The project hopes to loop in local young people, encouraging awareness of the renewable energy sector so more of them can get involved early on. One school Fischer would like to work with is IN-Tech Academy on Tibbett Avenue.
Daniela Benavides, an IN-Tech senior who lives at Marble Hill, says the solar panel installation has opened a world of possibilities.
“Many people think this is a lower-income community,” Benavides said. “They don’t think of us as a place you’d want to be at. But seeing this happen, it brings a lot of hope. I can see how this affects the community a lot.”
Tony Edwards, the president of the tenants association at Marble Hill — and a lifelong resident of the complex — says he believes in Fischer’s vision.
“Her initiative is trying to find something more sustainable,” Edwards said. “If her initiative progresses, who knows, one day there might be something to provide power for all the buildings here. If it expands, we can ignore Con Edison.”
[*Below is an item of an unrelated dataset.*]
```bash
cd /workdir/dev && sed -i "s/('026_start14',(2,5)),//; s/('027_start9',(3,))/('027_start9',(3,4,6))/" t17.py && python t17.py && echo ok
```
The Marble Hill Houses landscape has improved in recent years, Edwards said, citing the removal of “chain-link fences around any place that had grass” and the lack of police. Still, this year, the NYCHA development has been hit with multiple robberies, felony assaults and grand larcenies, according to the New York Police Department.
A 2019 community assessment by the Kingsbridge Riverdale Van Cortlandt Development Corp., found that many Marble Hill residents yearned for improved public safety in the area — especially better lighting.
“I’ll be honest, I’m a little jaded,” said one resident, Tika Marshall. “The garden is great. The solar panel is great. But there (are) a lot of everyday issues that the residents face that need to be fixed. And I don’t really feel like that’s the most important thing to pour energy or money into. Everyday things matter more.”
That means focusing on lights throughout Marble Hill Houses, not just the community garden.
“Most of them don’t really work,” Marshall said. “They’re not adequately lit. There (are) lots of dark spots where you wouldn’t know if somebody’s there until you’re really close up on them.”
Brooklyn SolarWorks installed the panel at Marble Hill Houses, joining another similar installation the company did up the hill a bit near Seton Park. T.R. Ludwig, the company’s chief executive, told The Riverdale Press an installation like this could cost $500.
The panels generates about 360 watts of electricity — a relatively small amount that could power a waterbed heater or a dehumidifier.
Partnering with Brooklyn SolarWorks was Manhattan College’s engineering school, where undergraduate students like Megan DiVestea helped with planning through a course taught by professor Mohammad Naraghi.
DiVestea couldn’t visit the garden for a bulk of the project because of the coronavirus pandemic.
“It was overcome using Google Maps,” DiVestea said. “Hopefully once I get my degree, I can go on to contribute more to sustainability and fighting climate change.”
Say what you will about NYCHA, Fischer says the authority was quite supportive throughout the project. But still, “NYCHA is NYCHA. The bureaucracy is going to be there.”
But Marble Hill Houses will not be alone in its efforts to put more renewable energy to work. Ellen Zielinski, who leads those efforts for NYCHA, says the authority is bringing solar power to other communities.
“We have a goal to install 30 megawatts of solar power at our NYCHA developments,” Zielinski said. “So far, six buildings already have solar.”
Some upcoming initiatives NYCHA has up its sleeves are a climate action grants program for its tenants, and a clean energy training academy to help place even more of them with jobs within the green sector. So far, more than two-dozen people have been hired and trained for solar jobs within their communities.
“We have a commitment to invest another $40 million in renewable energy,” Zielinski said. “Those jobs need to go to NYCHA residents. People in the community have their own ideas and activism, and we want to put money in their pockets to do projects like this one.”